Мне пришло в голову, что этот голубой свет напоминает мне нечто ещё, что случалось со мной. Многие годы, в состоянии бодрствования, я периодически замечал пятно голубого света в поле моего восприятия, как правило, с левой стороны. Это пятно могло двигаться вокруг, вверх и вниз, так что я понимал, что это не какое-то повреждение у меня в глазу. Оно могло маячить пару часов в день, а затем я его больше не замечал целую неделю. Любопытно, что это пятно, кажется, появлялось чаще всего тогда, когда я думал на интересующие меня темы, например, о природе реальности, сознании или осознанном сновидении.
Эта серия ночных переживаний голубого света в конце концов привела к осознанному сновидению, которое я в шутку называл «чудовищем голубого света» (Ноябрь 1995):
Я осознал себя.

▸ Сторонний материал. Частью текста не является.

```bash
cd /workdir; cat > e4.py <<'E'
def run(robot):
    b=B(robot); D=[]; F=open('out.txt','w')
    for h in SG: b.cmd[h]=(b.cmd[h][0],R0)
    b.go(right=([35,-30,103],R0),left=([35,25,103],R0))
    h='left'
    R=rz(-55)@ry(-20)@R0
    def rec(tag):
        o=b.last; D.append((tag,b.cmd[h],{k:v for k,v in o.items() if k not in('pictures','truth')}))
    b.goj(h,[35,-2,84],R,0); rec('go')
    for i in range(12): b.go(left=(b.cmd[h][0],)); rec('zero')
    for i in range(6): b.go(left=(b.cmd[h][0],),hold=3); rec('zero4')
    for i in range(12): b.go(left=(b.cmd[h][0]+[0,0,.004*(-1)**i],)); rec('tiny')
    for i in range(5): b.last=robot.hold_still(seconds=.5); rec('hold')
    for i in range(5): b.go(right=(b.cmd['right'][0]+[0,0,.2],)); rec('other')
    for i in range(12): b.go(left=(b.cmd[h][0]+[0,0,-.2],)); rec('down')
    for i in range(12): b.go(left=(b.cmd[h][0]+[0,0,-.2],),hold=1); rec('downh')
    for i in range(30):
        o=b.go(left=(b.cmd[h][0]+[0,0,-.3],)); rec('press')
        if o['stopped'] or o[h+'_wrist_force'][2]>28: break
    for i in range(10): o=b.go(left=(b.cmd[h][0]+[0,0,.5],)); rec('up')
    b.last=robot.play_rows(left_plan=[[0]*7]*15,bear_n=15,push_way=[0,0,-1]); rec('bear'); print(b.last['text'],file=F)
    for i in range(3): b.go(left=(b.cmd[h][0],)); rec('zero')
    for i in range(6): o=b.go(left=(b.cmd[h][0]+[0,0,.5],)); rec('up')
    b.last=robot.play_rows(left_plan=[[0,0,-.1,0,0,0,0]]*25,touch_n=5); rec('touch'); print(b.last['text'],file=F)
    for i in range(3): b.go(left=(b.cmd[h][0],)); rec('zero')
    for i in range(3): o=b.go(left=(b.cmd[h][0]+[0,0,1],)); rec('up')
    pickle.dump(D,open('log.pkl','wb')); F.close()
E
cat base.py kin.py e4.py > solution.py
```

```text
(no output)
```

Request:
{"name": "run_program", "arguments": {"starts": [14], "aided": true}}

Свет приглушённый, так что я крикнул к сновидению: «включи свет!» и всё стало гораздо ярче. В этот момент я заметил нечто похожее на белое пустое святилище. Войдя в него я вдруг увидел фигуру, состоящую из голубого света. Эта фигура была примерно в три раза больше меня. Сперва я отступил назад, но затем она показалась мне смешной, и я начал смеяться, — я встретился с чудовищем голубого света! или, быть может, богом голубого света, так как оно, по всей видимости, вовсе мне не угрожало, несмотря на его рост, только который и мог внушать страх или могущество. Я почувствовал, что мне нужно переступить через него, так что я побежал, чтобы преодолеть его. Как только я прошёл через него, раздался сильный шум в осознанном сновидении, и я проснулся.
Только одна ассоциация пришла мне на ум в связи с этим образом, и она была связана с буддийскими рисунками, которые часто содержат изображения могущественных фигур с голубым цветом в каждом из четырёх углов. Но почему мне приснился этот образ? Я не изучал буддизм (после того как просмотрел всё, что мне попадалось на этот счёт) и поэтому не имел никакого глубокого знания по этому предмету. Я лишь проявлял к нему глубокий интерес, пытаясь понять природу реальности и смысл жизни.
Когда я начал вспоминать все свои переживания осознанного сновидения, у меня сформировалось острое чувство уверенности. Реальность осознанного сновидения должна быть просто другой реальностью, наподобие реальности бодрствования, со своими формами, и символами, и смыслами, и предрассудками, но где-то за нею должна быть реальность в последней инстанции или базовая реальность, из которой эти реальности выплывают. Могут быть бесчисленные реальности, как утверждал дон Хуан, но за всеми ними должно существовать нечто, что поддерживает их всех.